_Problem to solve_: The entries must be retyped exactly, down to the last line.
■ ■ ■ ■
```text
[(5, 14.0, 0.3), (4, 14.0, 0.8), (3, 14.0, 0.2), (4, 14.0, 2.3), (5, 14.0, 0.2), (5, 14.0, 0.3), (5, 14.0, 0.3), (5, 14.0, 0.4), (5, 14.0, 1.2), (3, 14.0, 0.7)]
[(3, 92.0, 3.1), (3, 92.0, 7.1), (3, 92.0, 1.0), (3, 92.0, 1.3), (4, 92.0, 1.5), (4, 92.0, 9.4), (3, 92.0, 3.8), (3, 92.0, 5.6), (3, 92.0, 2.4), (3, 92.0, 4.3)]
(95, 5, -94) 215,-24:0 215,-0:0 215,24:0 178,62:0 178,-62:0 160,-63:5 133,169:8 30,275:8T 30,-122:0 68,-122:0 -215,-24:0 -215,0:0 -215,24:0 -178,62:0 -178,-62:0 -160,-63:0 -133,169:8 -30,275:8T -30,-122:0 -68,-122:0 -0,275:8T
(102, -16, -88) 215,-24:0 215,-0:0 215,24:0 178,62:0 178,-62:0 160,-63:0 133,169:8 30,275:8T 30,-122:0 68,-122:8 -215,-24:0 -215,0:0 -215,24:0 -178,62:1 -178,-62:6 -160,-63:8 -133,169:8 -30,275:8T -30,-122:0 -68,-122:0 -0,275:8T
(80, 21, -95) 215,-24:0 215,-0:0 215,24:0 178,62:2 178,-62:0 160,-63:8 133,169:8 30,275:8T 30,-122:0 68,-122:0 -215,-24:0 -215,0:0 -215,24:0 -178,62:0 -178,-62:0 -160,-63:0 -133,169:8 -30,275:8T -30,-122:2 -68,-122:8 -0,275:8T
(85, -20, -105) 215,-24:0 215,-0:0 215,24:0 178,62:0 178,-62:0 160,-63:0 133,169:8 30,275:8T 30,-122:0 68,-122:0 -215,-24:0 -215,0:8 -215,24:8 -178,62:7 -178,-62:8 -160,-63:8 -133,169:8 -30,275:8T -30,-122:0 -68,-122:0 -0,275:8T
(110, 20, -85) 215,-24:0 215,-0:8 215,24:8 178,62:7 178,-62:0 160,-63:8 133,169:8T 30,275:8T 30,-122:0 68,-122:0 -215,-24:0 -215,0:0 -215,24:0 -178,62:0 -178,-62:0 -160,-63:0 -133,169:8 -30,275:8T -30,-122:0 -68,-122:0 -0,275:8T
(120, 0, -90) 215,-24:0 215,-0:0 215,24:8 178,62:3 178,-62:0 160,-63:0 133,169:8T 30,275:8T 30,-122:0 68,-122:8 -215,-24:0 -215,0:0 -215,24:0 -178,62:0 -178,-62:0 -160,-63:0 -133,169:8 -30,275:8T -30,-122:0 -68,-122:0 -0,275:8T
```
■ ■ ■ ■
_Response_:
```text
[(5, 14.0, 0.3), (4, 14.0, 0.8), (3, 14.0, 0.2), (4, 14.0, 2.3), (5, 14.0, 0.2), (5, 14.0, 0.3), (5, 14.0, 0.3), (5, 14.0, 0.4), (5, 14.0, 1.2), (3, 14.0, 0.7)]
[(3, 92.0, 3.1), (3, 92.0, 7.1), (3, 92.0, 1.0), (3, 92.0, 1.3), (4, 92.0, 1.5), (4, 92.0, 9.4), (3, 92.0, 3.8), (3, 92.0, 5.6), (3, 92.0, 2.4), (3, 92.0, 4.3)]
(95, 5, -94) 215,-24:0 215,-0:0 215,24:0 178,62:0 178,-62:0 160,-63:5 133,169:8 30,275:8T 30,-122:0 68,-122:0 -215,-24:0 -215,0:0 -215,24:0 -178,62:0 -178,-62:0 -160,-63:0 -133,169:8 -30,275:8T -30,-122:0 -68,-122:0 -0,275:8T
(102, -16, -88) 215,-24:0 215,-0:0 215,24:0 178,62:0 178,-62:0 160,-63:0 133,169:8 30,275:8T 30,-122:0 68,-122:8 -215,-24:0 -215,0:0 -215,24:0 -178,62:1 -178,-62:6 -160,-63:8 -133,169:8 -30,275:8T -30,-122:0 -68,-122:0 -0,275:8T
(80, 21, -95) 215,-24:0 215,-0:0 215,24:0 178,62:2 178,-62:0 160,-63:8 133,169:8 30,275:8T 30,-122:0 68,-122:0 -215,-24:0 -215,0:0 -215,24:0 -178,62:0 -178,-62:0 -160,-63:0 -133,169:8 -30,275:8T -30,-122:2 -68,-122:8 -0,275:8T
(85, -20, -105) 215,-24:0 215,-0:0 215,24:0 178,62:0 178,-62:0 160,-63:0 133,169:8 30,275:8T 30,-122:0 68,-122:0 -215,-24:0 -215,0:8 -215,24:8 -178,62:7 -178,-62:8 -160,-63:8 -133,169:8 -30,275:8T -30,-122:0 -68,-122:0 -0,275:8T
(110, 20, -85) 215,-24:0 215,-0:8 215,24:8 178,62:7 178,-62:0 160,-63:8 133,169:8T 30,275:8T 30,-122:0 68,-122:0 -215,-24:0 -215,0:0 -215,24:0 -178,62:0 -178,-62:0 -160,-63:0 -133,169:8 -30,275:8T -30,-122:0 -68,-122:0 -0,275:8T
(120, 0, -90) 215,-24:0 215,-0:0 215,24:8 178,62:3 178,-62:0 160,-63:0 133,169:8T 30,275:8T 30,-122:0 68,-122:8 -215,-24:0 -215,0:0 -215,24:0 -178,62:0 -178,-62:0 -160,-63:0 -133,169:8 -30,275:8T -30,-122:0 -68,-122:0 -0,275:8T
```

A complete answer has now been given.